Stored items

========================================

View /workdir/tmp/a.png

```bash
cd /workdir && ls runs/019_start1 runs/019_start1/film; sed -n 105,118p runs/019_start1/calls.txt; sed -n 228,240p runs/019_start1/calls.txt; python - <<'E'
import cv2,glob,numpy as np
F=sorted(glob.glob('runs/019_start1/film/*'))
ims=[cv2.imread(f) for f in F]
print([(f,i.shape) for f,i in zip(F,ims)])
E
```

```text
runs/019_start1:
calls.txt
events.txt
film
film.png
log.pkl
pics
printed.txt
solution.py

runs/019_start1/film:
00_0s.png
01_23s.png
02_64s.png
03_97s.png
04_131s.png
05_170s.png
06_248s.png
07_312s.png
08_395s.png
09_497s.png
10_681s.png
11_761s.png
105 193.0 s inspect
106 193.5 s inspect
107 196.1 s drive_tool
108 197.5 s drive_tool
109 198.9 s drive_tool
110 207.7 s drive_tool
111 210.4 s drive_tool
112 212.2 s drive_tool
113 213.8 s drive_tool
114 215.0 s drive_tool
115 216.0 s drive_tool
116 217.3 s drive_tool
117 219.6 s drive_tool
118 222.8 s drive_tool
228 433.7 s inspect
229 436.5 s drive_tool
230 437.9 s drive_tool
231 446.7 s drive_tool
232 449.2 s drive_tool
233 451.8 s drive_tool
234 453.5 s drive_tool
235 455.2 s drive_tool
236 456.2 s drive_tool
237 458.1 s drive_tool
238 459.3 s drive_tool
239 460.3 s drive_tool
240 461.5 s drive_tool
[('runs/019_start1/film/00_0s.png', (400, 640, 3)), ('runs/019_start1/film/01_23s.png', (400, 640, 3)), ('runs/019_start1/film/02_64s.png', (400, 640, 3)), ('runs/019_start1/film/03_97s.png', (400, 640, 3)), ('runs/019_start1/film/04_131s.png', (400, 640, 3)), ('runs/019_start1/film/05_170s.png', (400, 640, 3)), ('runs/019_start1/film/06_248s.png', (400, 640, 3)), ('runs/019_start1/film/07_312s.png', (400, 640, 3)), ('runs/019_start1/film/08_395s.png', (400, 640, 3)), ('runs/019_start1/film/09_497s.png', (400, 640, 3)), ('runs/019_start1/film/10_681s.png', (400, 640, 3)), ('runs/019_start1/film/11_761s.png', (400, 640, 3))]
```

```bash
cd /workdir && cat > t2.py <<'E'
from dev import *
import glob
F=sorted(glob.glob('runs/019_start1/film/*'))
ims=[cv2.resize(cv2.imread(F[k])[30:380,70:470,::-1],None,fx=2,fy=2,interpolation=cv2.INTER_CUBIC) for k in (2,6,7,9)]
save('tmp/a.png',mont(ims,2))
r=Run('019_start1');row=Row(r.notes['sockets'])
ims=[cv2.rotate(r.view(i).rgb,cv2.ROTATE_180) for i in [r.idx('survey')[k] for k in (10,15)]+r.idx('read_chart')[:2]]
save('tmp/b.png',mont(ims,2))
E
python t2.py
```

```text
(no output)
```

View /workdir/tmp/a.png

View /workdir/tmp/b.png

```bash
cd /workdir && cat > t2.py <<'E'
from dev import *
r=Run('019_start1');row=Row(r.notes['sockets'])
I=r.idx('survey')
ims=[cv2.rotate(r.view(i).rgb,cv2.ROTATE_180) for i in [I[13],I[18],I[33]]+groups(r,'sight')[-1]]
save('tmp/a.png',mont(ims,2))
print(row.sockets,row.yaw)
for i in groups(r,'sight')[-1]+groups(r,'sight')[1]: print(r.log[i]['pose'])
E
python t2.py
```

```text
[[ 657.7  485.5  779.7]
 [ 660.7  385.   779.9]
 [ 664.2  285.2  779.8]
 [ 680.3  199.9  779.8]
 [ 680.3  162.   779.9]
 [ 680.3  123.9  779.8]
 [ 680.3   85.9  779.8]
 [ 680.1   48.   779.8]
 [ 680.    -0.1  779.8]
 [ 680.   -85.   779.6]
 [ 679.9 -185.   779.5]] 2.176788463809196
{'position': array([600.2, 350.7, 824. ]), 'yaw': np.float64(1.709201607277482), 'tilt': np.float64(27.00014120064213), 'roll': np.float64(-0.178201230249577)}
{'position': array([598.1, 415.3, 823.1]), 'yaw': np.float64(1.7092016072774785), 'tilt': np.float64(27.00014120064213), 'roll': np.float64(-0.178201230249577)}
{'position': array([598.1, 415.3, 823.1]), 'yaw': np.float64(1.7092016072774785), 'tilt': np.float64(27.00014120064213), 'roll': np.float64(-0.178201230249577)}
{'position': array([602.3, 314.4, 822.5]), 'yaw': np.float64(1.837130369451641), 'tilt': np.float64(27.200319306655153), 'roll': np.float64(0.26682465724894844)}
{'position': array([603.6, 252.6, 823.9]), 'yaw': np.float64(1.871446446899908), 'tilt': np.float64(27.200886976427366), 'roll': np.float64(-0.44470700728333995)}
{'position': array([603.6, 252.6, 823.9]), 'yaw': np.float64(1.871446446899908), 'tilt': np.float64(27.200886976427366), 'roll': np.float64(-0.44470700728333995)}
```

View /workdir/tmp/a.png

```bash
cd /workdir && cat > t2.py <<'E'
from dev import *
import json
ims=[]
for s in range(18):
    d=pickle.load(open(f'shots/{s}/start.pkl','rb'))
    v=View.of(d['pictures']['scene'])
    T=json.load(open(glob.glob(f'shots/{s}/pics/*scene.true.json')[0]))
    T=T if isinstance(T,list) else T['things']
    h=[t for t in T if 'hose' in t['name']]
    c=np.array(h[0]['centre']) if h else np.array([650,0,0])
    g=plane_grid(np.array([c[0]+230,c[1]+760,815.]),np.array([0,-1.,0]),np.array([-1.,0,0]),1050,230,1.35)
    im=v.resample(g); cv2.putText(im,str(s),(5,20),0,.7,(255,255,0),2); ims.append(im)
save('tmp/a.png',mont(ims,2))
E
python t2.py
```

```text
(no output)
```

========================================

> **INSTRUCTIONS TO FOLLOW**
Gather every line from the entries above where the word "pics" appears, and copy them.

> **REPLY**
pics
    T=json.load(open(glob.glob(f'shots/{s}/pics/*scene.true.json')[0]))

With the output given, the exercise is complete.